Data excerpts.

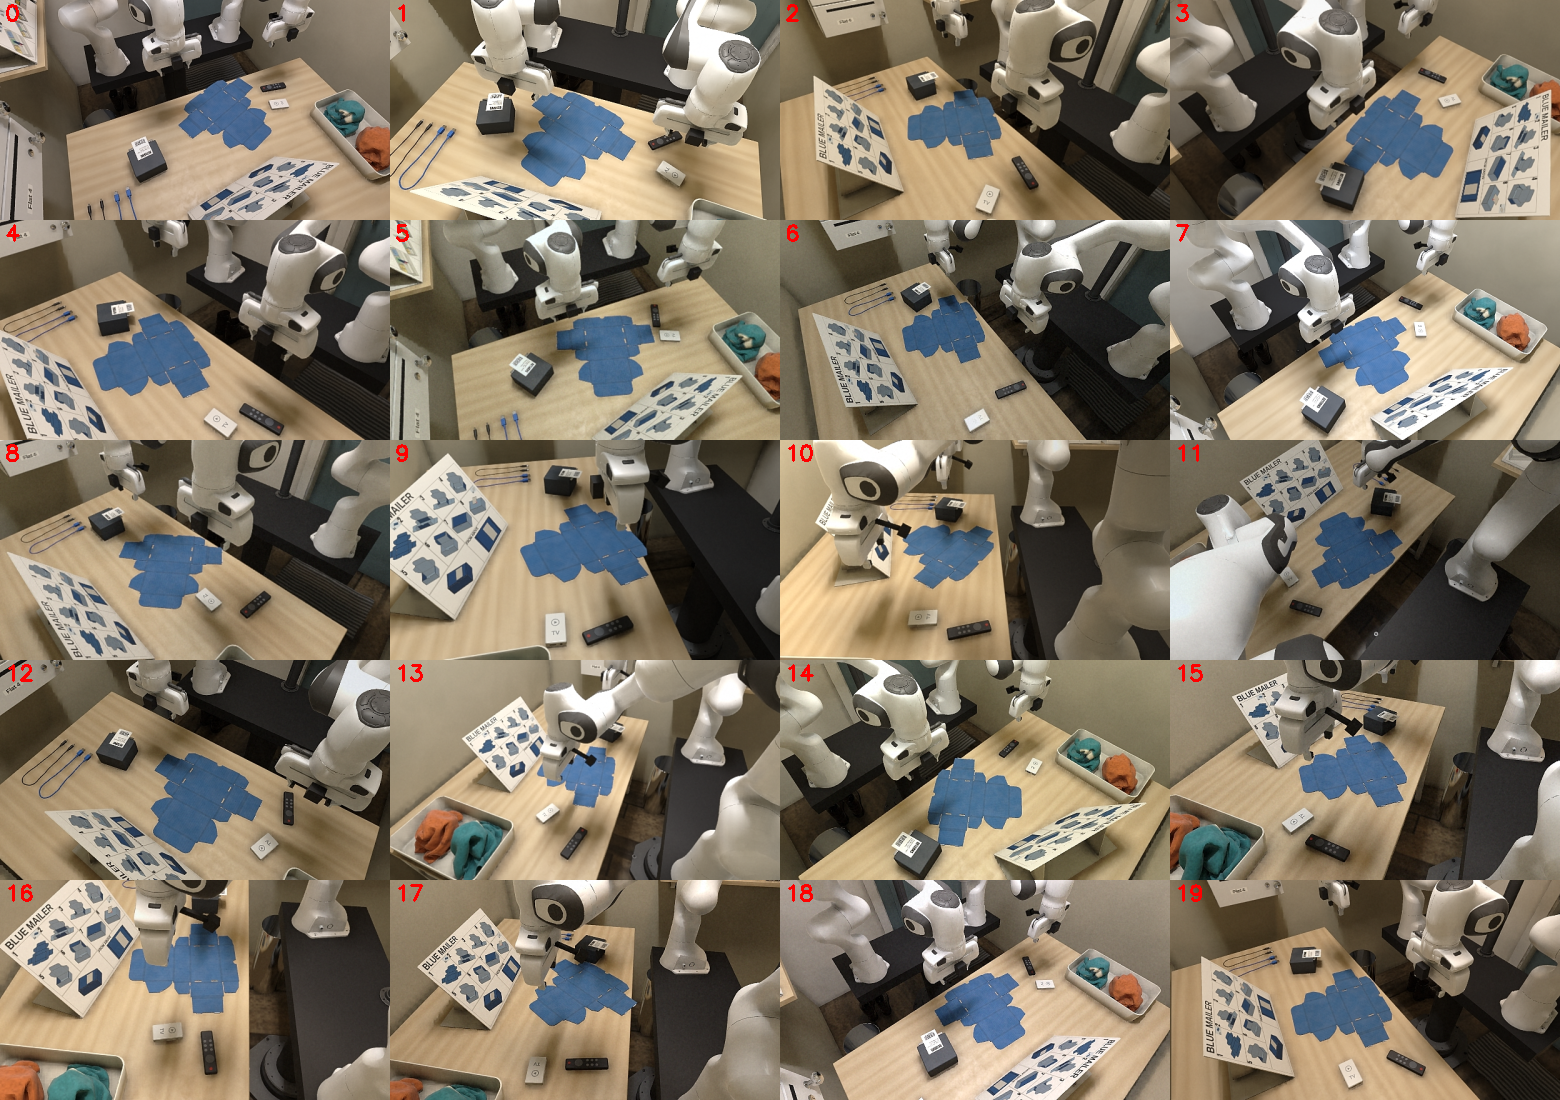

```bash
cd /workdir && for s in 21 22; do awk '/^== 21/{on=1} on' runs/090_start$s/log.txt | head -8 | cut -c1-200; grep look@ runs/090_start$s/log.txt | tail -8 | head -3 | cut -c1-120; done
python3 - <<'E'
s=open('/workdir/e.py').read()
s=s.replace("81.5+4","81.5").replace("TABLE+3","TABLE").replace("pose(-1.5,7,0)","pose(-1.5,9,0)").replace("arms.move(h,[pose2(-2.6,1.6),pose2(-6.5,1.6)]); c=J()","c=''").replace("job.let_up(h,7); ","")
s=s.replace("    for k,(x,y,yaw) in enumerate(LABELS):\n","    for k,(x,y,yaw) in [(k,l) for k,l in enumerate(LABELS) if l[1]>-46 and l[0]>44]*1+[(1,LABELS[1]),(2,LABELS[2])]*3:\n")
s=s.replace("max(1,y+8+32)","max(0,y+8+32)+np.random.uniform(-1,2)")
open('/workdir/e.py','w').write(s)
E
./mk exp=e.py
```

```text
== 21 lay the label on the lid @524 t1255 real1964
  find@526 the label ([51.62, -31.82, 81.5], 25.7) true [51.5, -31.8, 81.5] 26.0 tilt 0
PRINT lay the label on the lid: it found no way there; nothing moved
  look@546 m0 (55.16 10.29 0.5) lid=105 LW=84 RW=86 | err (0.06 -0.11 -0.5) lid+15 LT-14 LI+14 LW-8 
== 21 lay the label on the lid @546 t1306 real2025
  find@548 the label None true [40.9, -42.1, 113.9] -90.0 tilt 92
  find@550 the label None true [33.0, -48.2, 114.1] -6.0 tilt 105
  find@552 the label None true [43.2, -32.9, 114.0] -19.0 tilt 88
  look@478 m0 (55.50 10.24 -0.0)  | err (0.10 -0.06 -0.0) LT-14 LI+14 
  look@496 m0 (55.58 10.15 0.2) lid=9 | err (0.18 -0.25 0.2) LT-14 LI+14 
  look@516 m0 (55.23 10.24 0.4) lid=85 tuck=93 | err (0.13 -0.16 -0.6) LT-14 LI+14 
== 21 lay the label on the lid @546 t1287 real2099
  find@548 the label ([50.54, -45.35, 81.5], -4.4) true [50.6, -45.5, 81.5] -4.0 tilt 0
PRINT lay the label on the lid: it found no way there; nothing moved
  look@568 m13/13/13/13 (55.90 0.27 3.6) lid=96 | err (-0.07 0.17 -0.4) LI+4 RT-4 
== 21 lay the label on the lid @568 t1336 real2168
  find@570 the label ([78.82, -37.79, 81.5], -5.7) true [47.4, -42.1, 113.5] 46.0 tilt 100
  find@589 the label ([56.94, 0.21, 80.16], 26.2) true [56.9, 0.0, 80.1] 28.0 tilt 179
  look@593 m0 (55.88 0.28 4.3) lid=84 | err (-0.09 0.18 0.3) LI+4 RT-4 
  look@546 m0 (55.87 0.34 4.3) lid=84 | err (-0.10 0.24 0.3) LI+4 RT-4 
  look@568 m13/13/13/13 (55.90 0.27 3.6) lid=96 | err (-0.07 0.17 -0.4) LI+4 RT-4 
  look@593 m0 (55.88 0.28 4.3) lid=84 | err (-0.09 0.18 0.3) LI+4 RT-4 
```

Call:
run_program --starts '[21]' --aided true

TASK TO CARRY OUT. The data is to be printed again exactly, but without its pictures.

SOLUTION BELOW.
```bash
cd /workdir && for s in 21 22; do awk '/^== 21/{on=1} on' runs/090_start$s/log.txt | head -8 | cut -c1-200; grep look@ runs/090_start$s/log.txt | tail -8 | head -3 | cut -c1-120; done
python3 - <<'E'
s=open('/workdir/e.py').read()
s=s.replace("81.5+4","81.5").replace("TABLE+3","TABLE").replace("pose(-1.5,7,0)","pose(-1.5,9,0)").replace("arms.move(h,[pose2(-2.6,1.6),pose2(-6.5,1.6)]); c=J()","c=''").replace("job.let_up(h,7); ","")
s=s.replace("    for k,(x,y,yaw) in enumerate(LABELS):\n","    for k,(x,y,yaw) in [(k,l) for k,l in enumerate(LABELS) if l[1]>-46 and l[0]>44]*1+[(1,LABELS[1]),(2,LABELS[2])]*3:\n")
s=s.replace("max(1,y+8+32)","max(0,y+8+32)+np.random.uniform(-1,2)")
open('/workdir/e.py','w').write(s)
E
./mk exp=e.py
```

```text
== 21 lay the label on the lid @524 t1255 real1964
  find@526 the label ([51.62, -31.82, 81.5], 25.7) true [51.5, -31.8, 81.5] 26.0 tilt 0
PRINT lay the label on the lid: it found no way there; nothing moved
  look@546 m0 (55.16 10.29 0.5) lid=105 LW=84 RW=86 | err (0.06 -0.11 -0.5) lid+15 LT-14 LI+14 LW-8 
== 21 lay the label on the lid @546 t1306 real2025
  find@548 the label None true [40.9, -42.1, 113.9] -90.0 tilt 92
  find@550 the label None true [33.0, -48.2, 114.1] -6.0 tilt 105
  find@552 the label None true [43.2, -32.9, 114.0] -19.0 tilt 88
  look@478 m0 (55.50 10.24 -0.0)  | err (0.10 -0.06 -0.0) LT-14 LI+14 
  look@496 m0 (55.58 10.15 0.2) lid=9 | err (0.18 -0.25 0.2) LT-14 LI+14 
  look@516 m0 (55.23 10.24 0.4) lid=85 tuck=93 | err (0.13 -0.16 -0.6) LT-14 LI+14 
== 21 lay the label on the lid @546 t1287 real2099
  find@548 the label ([50.54, -45.35, 81.5], -4.4) true [50.6, -45.5, 81.5] -4.0 tilt 0
PRINT lay the label on the lid: it found no way there; nothing moved
  look@568 m13/13/13/13 (55.90 0.27 3.6) lid=96 | err (-0.07 0.17 -0.4) LI+4 RT-4 
== 21 lay the label on the lid @568 t1336 real2168
  find@570 the label ([78.82, -37.79, 81.5], -5.7) true [47.4, -42.1, 113.5] 46.0 tilt 100
  find@589 the label ([56.94, 0.21, 80.16], 26.2) true [56.9, 0.0, 80.1] 28.0 tilt 179
  look@593 m0 (55.88 0.28 4.3) lid=84 | err (-0.09 0.18 0.3) LI+4 RT-4 
  look@546 m0 (55.87 0.34 4.3) lid=84 | err (-0.10 0.24 0.3) LI+4 RT-4 
  look@568 m13/13/13/13 (55.90 0.27 3.6) lid=96 | err (-0.07 0.17 -0.4) LI+4 RT-4 
  look@593 m0 (55.88 0.28 4.3) lid=84 | err (-0.09 0.18 0.3) LI+4 RT-4 
```

Call:
run_program --starts '[21]' --aided true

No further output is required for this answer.